Tunisia’s main parties shun Ennahda-led government
Ennahda has until December to fashion a parliamentary majority before Tunisian President Kais Saied steps in to select another party to try to form a government.
Tunisia’s Islamist Ennahda Movement leaders have been trying to form a government that would lead the country for five years but have not found partners willing to join its coalition.
Ennahda officials, especially those close to party President Rached Ghannouchi, insist constitutional and democracy principles grant it the right to form the cabinet and expressed its preference that the government be led by Ghannouchi, who is described by his loyalists as “the most respected political personality at home and abroad.”
Ennahda won 52 seats in the 217-member Tunisian parliament in October, the most of any single party. However, weeks of talks with potential allies to establish a government, which needs the support of at least five groups in parliament, hit a deadlock when most potential political partners expressed an unwillingness to take part in a cabinet led by the Islamists.
Ennahda has until December to fashion a parliamentary majority before Tunisian President Kais Saied steps in to select another party to try to form a government.
Only the more extreme Islamist Al Karama coalition, which dubs itself as the “revolutionary base” of Ennahda, accepted. Al Karama controls 21 parliamentary seats.

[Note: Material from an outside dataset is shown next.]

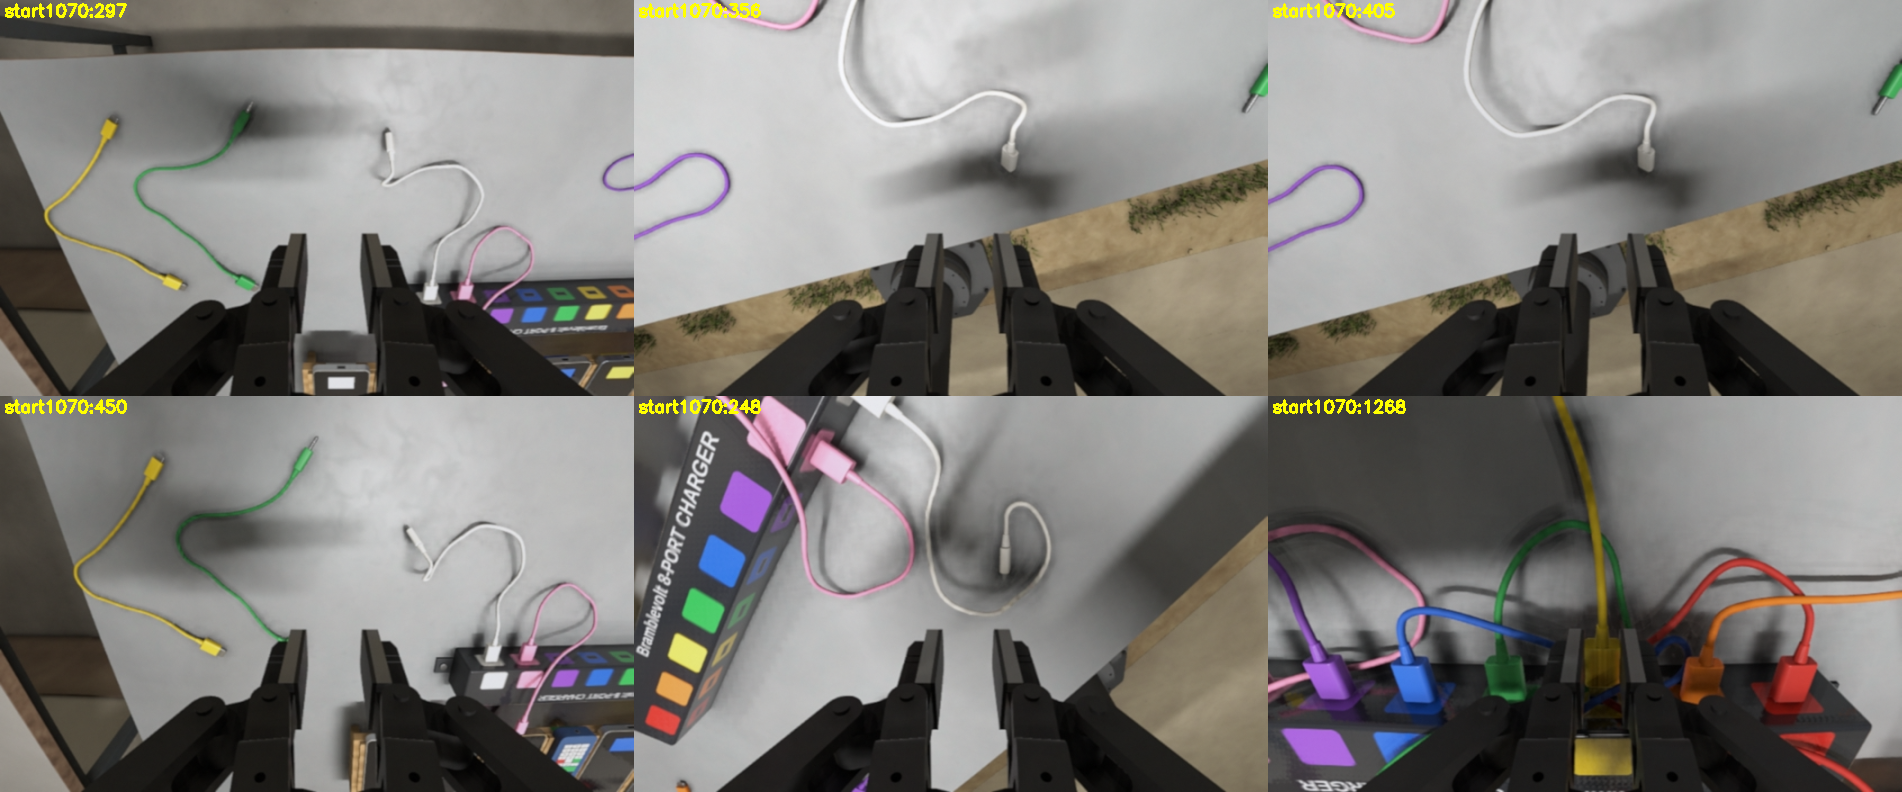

Two major parties dismissed Ennahda’s plan to pick the next prime minister from its own officials following negotiations November 7 on forming a government. The centre-left Democratic Current, with 22 seats, and pan-Arab nationalist People’s Movement, with 16 members in the parliament, described Ennahda’s proposal as “unacceptable.”
The Democratic Current said Ennahda’s experience in government in the past eight years showed the Islamists could not be trusted to fight corruption and safeguard the rule of law — two priorities for the new government to win the confidence of regular Tunisians and potential investors.
The People’s Movement party said it wants “a presidential government” formed with the support of Saied.
Analysts said the fractured parliament after the elections showed stated ideologies and political stands set certain parties apart, as it is the case for Ennahda and Qalb Tounes, while groups of close ideological and political stands did not have enough members to form a government.
Ennahda ruled out associating with Qalb Tounes, which is led by media magnate Nabil Karoui and has 38 seats in parliament, citing “suspicions of corruption.” It also excluded from its talks the Free Destourian Party (PDL), led by lawyer Abir Moussi, which advocates for the legal exclusion of Ennahda from politics. The PDL won 17 seats in parliament.
Main trade union the Tunisian General Labour Union and employers group the Tunisian Union of Industry, Trade and Handicrafts urged political parties to speed up the process of the government formation, citing the dire situation of the country’s economy and expectations of an impatient population after the elections.
Outgoing Prime Minister Youssef Chahed’s Tahya Tounes party, with 14 seats, offered an apparent way out when it called for a “government of national interest,” even though the party said it did not seek to be part of a government led by Ennahda.
Analysts warned that Ennahda could try to solve the problem by sticking to the formation of the government, even if it meant involving regional polarisation at a time when political Islam is seen as a tool used by Turkey, Qatar and Iran to sow strife and instability.
Internally, Ennahda is at a crossroads whether it succeeds in forming a government or not. It faces a leadership transition amid bitter opposition to Ghannouchi from within the party.
“Ennahda appears to be in a watershed moment in its history as it is ripped from within by internal divisions mirrored in the issue of whether Ghannouchi remains president, which means continuity, or be replaced in a rupture with its past,” said political writer Abdelwahed Yahiaoui.
Ghannouchi’s mandate as party leader ends in 2020 when Ennahda has its congress over strategy and leadership.
“What we hear now in the new discourse of Ennahda’s leaders is the use of newspeak that aims at mastering the present, so it can control the future,” said political writer Hedi Ben Abbes, who was a junior minister in a coalition led by Ennahda in 2012.
“Ennahda was rarely pushed to the wall like it is now. It is being forced to choose between a painful mutation towards a rule of law with the risk of getting its feathers torn out or a descent into the abyss of the politics of the worse,” he said, citing Ennahda’s shrinking voter base since 2011 and allegations of legal problems.
Analysts said putting Ennahda in control of the government in Tunisia would likely come with a price for the country because of its tumultuous environment, including in neighbouring Libya where anti-Islamists are fighting Islamists over the control of the capital, Tripoli.
“Our decision makers must take into account this boiling geopolitical environment to demonstrate realism, responsibility, modesty and lucidity to spare the country malicious strategies,” said Hedi Taje, director of Global Prospect Intelligence think-tank.